The system starts at fixed coordinate $q_0$ at time $t_0$. Hamilton's Principal Function $S(q,t)$ is defined as the action, integrated along the path that satisfies the equations of motion (Hamilton's equations) and takes the system from $q_0$ at time $t_0$ to $q$ at time $t$. In my understanding, as $q$ and $t$ vary the initial velocity has to adjust so that the system lands on $q$ at time $t$.

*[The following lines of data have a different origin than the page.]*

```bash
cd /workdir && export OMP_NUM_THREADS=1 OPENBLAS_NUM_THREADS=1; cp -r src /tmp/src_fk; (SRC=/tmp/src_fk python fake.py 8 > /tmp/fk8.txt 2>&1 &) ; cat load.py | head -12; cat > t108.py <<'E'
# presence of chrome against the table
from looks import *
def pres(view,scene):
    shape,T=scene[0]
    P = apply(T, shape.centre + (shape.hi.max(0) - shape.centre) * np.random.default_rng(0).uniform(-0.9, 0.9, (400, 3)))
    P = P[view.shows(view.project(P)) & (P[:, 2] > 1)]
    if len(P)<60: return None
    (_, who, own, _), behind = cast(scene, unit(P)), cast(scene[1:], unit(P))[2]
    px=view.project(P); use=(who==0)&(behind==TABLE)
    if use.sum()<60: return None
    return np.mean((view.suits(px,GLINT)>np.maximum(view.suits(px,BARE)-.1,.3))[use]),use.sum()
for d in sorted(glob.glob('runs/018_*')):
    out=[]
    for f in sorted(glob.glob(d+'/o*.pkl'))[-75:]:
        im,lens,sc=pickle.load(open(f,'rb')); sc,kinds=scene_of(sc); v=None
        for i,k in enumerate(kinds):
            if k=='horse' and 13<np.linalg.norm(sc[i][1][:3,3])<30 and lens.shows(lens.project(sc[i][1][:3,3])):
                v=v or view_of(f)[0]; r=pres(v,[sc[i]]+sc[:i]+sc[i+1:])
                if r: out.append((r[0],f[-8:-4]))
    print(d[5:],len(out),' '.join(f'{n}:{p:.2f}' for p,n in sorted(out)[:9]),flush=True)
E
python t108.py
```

Writing out the action integral and comparing the various path integrals as I perturb $q$ and $t$ I can show that this function $S(q,t)$ satisfies: $$ \frac{\partial S}{\partial t}(q,t) = - H(q,p,t),\\ \frac{\partial S}{\partial q}(q,t) = p, $$ where $H$ is the Hamiltonian and $p$ is the momentum of the system when it's reached $q$ at time $t$ (i.e. $p$ is a function of $q$ and $t$).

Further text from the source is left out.